At his invitation, I breakfasted with Qasim Ali Hussein. We drank sweet tea spiced with clove, and ate waffle-style rotis filled with ghee and sugar, and rolled into tubes. Ranjit's lepers had delivered a new batch of medicines and bandages on the previous day. Because I was away all afternoon, they'd left the bundles with Qasim Ali. We sorted through them together. Qasim Ali couldn't read or write English, and he insisted that I explain the contents and uses of the various capsules, tablets, and salves that I'd ordered. One of his sons, Ayub, sat with us, and wrote the name and description of each medicine in the Urdu script on tiny fragments of paper, and patiently attached a label to every container or tube of cream with adhesive tape. I didn't know it then, but Qasim Ali had chosen Ayub to be my assistant, to learn everything possible about medicines and their uses, so that he could replace me when the time came-as the head man was sure that it would-for me to leave the slum.

It was eleven o'clock when I finally found time to stop at Karla's small house near the Colaba Market. There was no answer to my knocking.

Her neighbours told me she'd gone out an hour earlier. They had no idea when she would return. I was annoyed. I'd left my boots and jeans inside, and I was anxious to retrieve them, to get out of those loose but uncomfortable clothes, those clothes that were hers. I hadn't exaggerated when I'd told her that the jeans, T-shirt, and boots were my only clothes. In my hut there were only two lungis, which I wore for sleeping, bathing, or for when I washed my jeans. I could've bought new clothes-a T-shirt, jeans, and track shoes would've cost me no more than four or five American dollars in the clothing bazaar at Fashion Street-but I wanted my own clothes, the clothes I felt right in. I left a grumble of words for her in a note, and set off to keep my appointment with Khaderbhai.

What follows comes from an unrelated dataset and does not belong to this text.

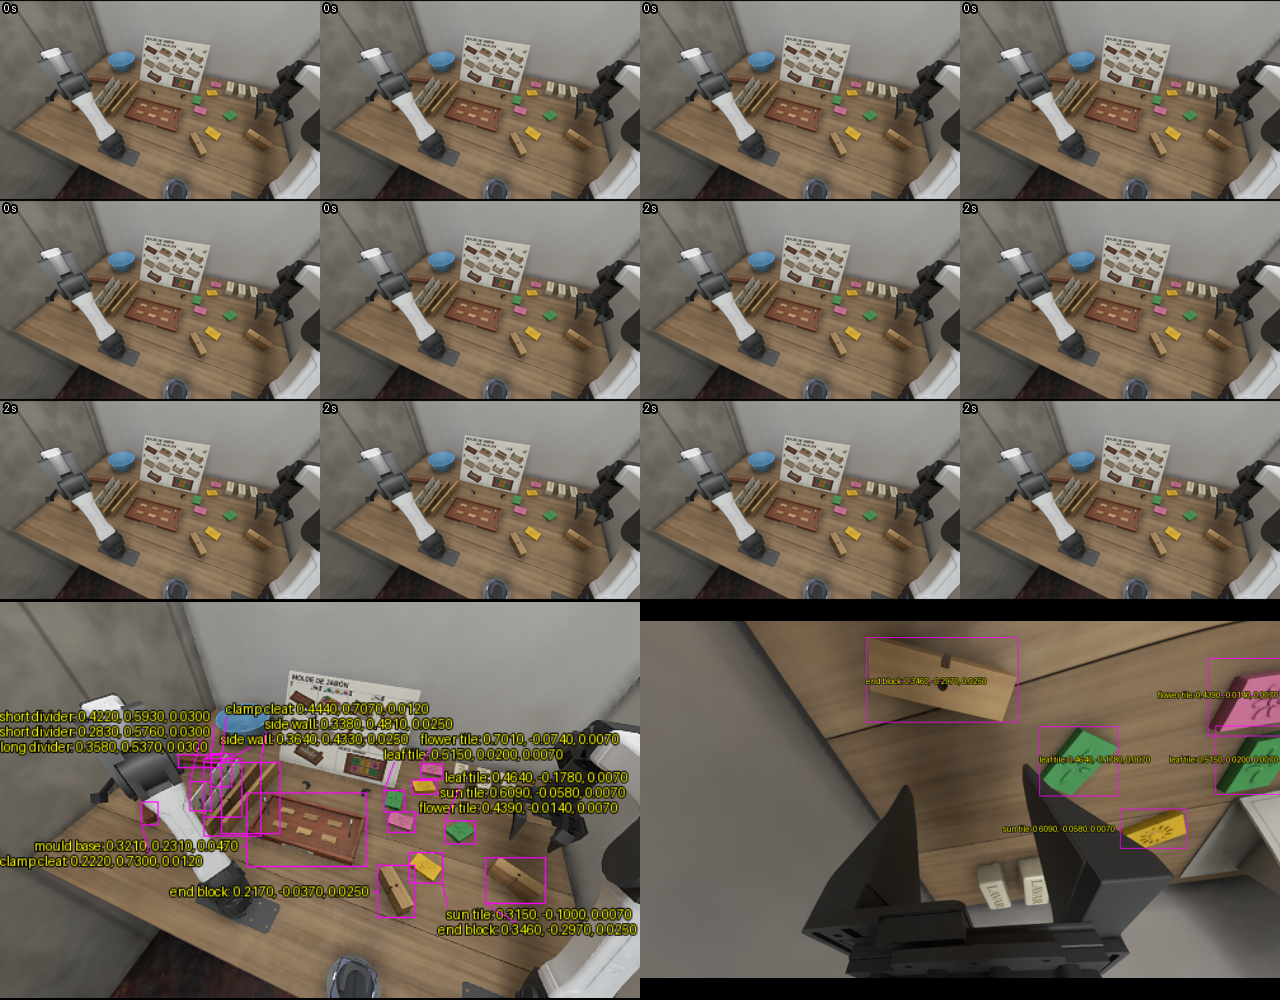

The great house on Mohammed Ali Road seemed to be empty when I arrived. The six panels of the street door were folded back, and the spacious marble entrance hall was exposed. Thousands of people walked past every hour, but the house was well known and no-one on the street seemed to pay any attention to me as I entered, knocking on the green panels to announce my arrival.

After a few moments, Nazeer came to greet me, his frown vaguely hostile. He directed me to swap my street shoes for a pair of house slippers, and then led me along a tall, narrow corridor in the opposite direction to that of the room I'd visited the night before. We passed a number of closed rooms as the corridor wound through two right turns, and eventually came out upon an inner courtyard.

The very large, oval space was open to the sky in the centre as if a great hole had been cut in the thick plasterwork of the ceiling. It was paved with heavy, square Maharashtrian stone, and surrounded by pillared arches that gave a cloister effect. There were many plants and flowering shrubs in the wide circle of the interior garden, and five tall, slender palms. The fountain that I'd heard from the meeting room, where we'd talked about suffering, was the centrepiece. It was a circle of marble about a metre in height and four metres in diameter with a single huge, uncut boulder in the centre. Water seemed to spout from the very core of the enormous stone. At its peak, the small fountain curved into a lily-shaped plume before splashing gently onto the smooth, rounded surfaces of the boulder and flowing with rhythmic, musical flourishes into the pond of the fountain.